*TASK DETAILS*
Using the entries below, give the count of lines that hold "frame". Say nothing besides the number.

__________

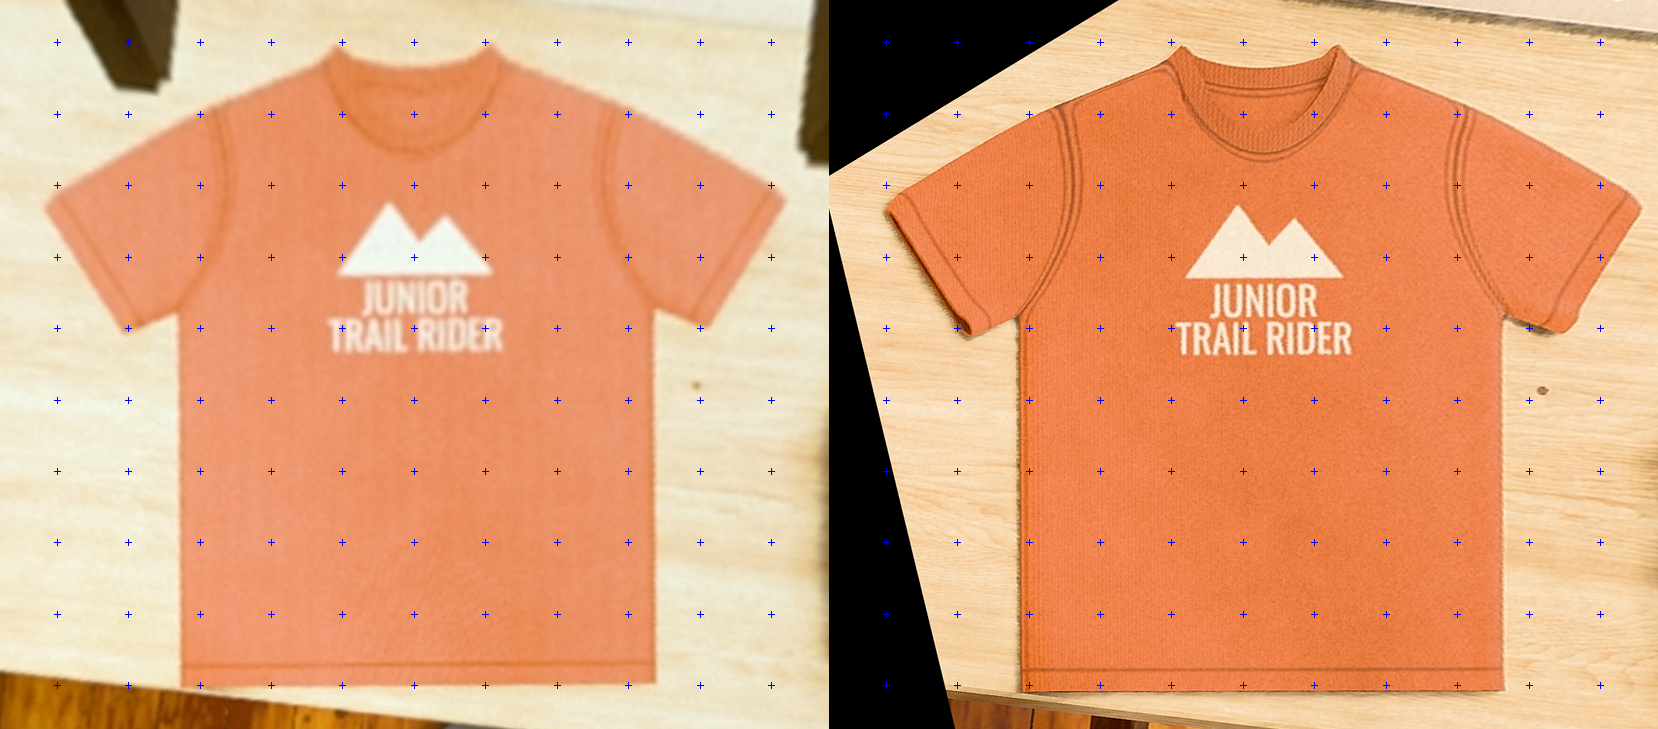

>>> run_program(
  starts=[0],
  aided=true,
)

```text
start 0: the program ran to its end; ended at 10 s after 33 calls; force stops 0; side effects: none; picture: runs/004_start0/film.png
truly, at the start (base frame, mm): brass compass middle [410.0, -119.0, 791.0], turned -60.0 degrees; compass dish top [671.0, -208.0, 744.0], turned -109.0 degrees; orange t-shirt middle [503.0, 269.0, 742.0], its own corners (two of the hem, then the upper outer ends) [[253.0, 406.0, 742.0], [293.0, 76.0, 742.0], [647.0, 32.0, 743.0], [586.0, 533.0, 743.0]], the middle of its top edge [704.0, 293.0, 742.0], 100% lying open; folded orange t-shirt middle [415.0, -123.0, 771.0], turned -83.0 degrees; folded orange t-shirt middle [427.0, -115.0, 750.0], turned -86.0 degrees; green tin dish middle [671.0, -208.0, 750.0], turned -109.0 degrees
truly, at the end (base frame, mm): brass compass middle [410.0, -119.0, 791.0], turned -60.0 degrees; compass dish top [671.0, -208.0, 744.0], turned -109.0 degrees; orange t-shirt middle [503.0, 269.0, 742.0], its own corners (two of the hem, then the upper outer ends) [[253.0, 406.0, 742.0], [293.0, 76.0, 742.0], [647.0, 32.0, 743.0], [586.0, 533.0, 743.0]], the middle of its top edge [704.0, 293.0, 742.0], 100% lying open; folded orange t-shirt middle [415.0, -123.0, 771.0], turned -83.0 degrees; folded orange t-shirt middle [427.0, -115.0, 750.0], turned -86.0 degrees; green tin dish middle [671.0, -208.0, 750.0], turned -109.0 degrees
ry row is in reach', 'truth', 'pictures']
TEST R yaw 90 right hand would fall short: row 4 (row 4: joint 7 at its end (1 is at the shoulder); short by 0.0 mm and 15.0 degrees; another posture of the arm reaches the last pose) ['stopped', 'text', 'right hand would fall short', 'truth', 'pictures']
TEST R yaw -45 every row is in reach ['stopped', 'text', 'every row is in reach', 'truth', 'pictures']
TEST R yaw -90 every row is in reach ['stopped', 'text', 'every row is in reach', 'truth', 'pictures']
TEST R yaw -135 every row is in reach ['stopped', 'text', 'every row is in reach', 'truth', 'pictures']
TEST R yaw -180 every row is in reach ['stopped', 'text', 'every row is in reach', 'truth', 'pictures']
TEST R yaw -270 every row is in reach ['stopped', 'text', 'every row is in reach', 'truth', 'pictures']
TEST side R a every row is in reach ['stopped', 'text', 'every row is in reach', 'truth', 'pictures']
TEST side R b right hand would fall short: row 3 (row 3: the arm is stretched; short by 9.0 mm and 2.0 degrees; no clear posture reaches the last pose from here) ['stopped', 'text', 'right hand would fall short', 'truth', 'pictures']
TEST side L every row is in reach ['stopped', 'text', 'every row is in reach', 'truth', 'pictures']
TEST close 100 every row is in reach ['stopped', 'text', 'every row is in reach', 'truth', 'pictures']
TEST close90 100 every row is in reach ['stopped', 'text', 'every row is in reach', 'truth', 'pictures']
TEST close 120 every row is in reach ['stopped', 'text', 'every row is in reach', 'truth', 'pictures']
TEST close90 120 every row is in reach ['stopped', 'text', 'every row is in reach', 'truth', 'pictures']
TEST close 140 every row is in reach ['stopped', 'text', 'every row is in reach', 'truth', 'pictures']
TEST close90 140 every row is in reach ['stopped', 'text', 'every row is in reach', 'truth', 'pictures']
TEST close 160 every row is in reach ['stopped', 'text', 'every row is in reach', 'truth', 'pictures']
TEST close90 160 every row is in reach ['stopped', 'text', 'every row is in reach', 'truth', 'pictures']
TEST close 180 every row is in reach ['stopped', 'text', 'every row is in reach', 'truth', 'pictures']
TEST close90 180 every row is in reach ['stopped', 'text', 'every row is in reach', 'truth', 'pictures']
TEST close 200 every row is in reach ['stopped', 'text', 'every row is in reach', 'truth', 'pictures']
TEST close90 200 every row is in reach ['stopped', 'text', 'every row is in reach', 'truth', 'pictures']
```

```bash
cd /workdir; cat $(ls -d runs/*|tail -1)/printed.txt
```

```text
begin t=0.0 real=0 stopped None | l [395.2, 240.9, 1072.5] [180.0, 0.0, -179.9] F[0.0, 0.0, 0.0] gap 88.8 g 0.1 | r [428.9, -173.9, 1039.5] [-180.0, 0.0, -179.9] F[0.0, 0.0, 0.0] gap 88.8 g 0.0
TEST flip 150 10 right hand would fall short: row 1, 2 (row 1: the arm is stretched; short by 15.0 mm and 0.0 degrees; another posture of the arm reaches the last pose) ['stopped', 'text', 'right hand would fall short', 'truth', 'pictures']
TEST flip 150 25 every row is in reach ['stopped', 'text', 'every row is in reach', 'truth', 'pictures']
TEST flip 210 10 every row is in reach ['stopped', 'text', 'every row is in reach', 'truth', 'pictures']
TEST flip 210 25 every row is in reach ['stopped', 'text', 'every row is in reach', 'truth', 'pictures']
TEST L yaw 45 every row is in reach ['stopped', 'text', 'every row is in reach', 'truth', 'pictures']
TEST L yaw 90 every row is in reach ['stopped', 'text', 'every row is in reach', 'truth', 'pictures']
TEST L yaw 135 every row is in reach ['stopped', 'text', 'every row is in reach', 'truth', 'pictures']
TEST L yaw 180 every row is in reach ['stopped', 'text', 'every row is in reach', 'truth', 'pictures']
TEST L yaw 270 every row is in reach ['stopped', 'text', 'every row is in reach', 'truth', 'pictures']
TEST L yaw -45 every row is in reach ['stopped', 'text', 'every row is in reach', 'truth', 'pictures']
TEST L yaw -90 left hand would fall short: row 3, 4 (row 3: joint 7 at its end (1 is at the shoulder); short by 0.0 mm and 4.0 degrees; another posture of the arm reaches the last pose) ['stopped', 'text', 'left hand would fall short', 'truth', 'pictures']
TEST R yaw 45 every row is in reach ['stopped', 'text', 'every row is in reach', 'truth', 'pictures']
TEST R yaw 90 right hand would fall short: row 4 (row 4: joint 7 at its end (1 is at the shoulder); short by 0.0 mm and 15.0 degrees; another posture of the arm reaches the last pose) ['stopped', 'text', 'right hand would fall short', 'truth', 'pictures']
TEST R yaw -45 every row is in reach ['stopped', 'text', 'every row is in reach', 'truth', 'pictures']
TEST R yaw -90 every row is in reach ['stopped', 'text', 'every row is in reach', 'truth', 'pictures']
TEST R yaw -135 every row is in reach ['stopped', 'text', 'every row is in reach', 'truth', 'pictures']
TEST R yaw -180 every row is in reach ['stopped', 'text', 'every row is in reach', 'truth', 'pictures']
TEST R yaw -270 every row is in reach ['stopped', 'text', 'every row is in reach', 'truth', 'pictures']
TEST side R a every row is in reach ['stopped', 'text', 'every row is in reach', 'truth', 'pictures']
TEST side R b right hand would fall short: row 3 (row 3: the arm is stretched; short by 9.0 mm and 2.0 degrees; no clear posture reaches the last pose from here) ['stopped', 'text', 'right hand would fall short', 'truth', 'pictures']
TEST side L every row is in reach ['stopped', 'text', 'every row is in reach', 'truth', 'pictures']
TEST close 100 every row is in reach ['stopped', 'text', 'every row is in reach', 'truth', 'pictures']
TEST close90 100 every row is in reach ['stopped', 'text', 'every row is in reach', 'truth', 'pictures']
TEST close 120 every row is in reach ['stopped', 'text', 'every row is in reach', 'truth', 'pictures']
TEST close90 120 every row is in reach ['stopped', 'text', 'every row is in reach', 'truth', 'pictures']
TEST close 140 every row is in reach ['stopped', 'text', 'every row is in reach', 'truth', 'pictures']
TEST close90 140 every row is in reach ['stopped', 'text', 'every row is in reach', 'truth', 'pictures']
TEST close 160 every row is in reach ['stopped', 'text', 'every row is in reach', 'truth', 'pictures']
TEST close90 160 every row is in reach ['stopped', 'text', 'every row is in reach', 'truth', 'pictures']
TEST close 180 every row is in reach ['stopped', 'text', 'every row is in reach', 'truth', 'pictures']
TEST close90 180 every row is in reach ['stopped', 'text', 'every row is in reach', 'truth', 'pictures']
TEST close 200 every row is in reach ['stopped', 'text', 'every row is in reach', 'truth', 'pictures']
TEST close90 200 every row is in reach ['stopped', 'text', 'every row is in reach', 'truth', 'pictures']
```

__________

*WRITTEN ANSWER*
2